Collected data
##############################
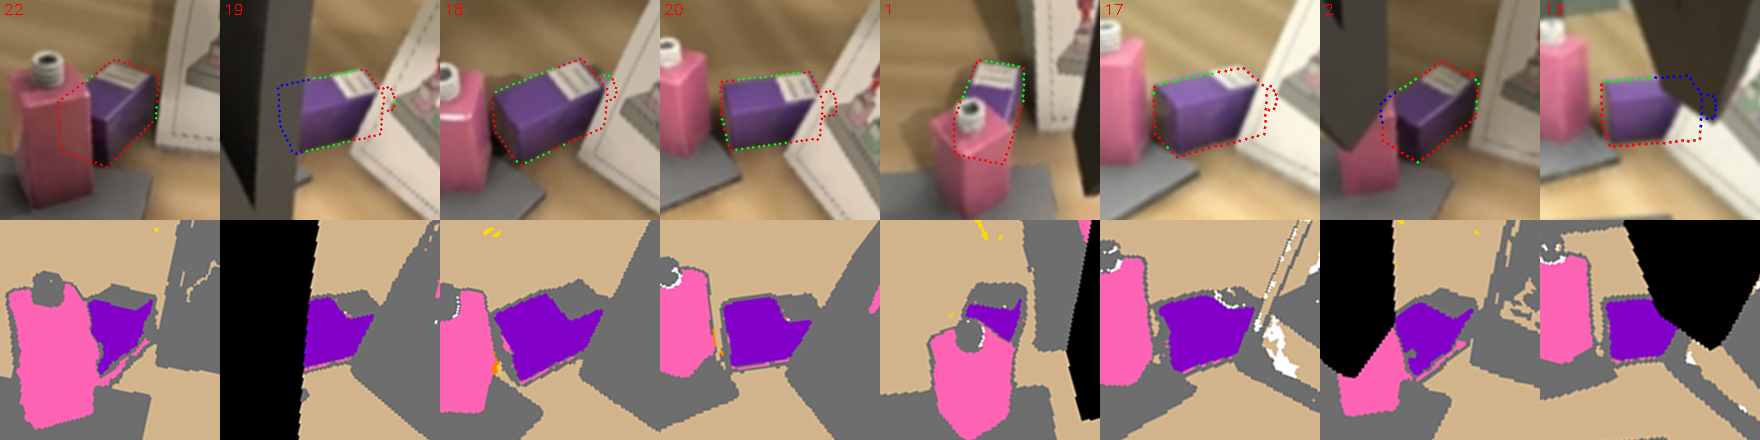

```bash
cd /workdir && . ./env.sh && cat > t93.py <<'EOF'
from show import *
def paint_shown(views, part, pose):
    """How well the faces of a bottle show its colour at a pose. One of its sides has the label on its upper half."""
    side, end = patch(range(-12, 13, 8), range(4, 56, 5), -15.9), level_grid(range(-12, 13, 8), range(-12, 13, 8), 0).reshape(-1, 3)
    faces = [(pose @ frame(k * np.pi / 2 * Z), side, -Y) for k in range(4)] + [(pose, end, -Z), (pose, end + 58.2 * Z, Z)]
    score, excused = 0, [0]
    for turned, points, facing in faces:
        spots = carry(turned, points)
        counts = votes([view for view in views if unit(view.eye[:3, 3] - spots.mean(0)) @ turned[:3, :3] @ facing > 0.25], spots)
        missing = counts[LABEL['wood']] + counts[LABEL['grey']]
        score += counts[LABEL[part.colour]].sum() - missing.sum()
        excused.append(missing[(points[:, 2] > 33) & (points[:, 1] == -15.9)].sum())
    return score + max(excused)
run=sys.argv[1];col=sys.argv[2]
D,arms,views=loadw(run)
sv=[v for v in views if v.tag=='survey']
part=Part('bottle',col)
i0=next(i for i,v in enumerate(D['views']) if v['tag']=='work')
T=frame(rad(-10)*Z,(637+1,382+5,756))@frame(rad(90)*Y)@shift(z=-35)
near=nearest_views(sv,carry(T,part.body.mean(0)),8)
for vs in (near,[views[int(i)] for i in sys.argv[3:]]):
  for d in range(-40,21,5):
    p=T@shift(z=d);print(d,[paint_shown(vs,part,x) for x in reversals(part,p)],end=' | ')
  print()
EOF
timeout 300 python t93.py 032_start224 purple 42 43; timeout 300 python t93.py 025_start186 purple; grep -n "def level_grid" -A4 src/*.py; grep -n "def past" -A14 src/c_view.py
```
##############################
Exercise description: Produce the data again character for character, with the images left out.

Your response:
```bash
cd /workdir && . ./env.sh && cat > t93.py <<'EOF'
from show import *
def paint_shown(views, part, pose):
    """How well the faces of a bottle show its colour at a pose. One of its sides has the label on its upper half."""
    side, end = patch(range(-12, 13, 8), range(4, 56, 5), -15.9), level_grid(range(-12, 13, 8), range(-12, 13, 8), 0).reshape(-1, 3)
    faces = [(pose @ frame(k * np.pi / 2 * Z), side, -Y) for k in range(4)] + [(pose, end, -Z), (pose, end + 58.2 * Z, Z)]
    score, excused = 0, [0]
    for turned, points, facing in faces:
        spots = carry(turned, points)
        counts = votes([view for view in views if unit(view.eye[:3, 3] - spots.mean(0)) @ turned[:3, :3] @ facing > 0.25], spots)
        missing = counts[LABEL['wood']] + counts[LABEL['grey']]
        score += counts[LABEL[part.colour]].sum() - missing.sum()
        excused.append(missing[(points[:, 2] > 33) & (points[:, 1] == -15.9)].sum())
    return score + max(excused)
run=sys.argv[1];col=sys.argv[2]
D,arms,views=loadw(run)
sv=[v for v in views if v.tag=='survey']
part=Part('bottle',col)
i0=next(i for i,v in enumerate(D['views']) if v['tag']=='work')
T=frame(rad(-10)*Z,(637+1,382+5,756))@frame(rad(90)*Y)@shift(z=-35)
near=nearest_views(sv,carry(T,part.body.mean(0)),8)
for vs in (near,[views[int(i)] for i in sys.argv[3:]]):
  for d in range(-40,21,5):
    p=T@shift(z=d);print(d,[paint_shown(vs,part,x) for x in reversals(part,p)],end=' | ')
  print()
EOF
timeout 300 python t93.py 032_start224 purple 42 43; timeout 300 python t93.py 025_start186 purple; grep -n "def level_grid" -A4 src/*.py; grep -n "def past" -A14 src/c_view.py
```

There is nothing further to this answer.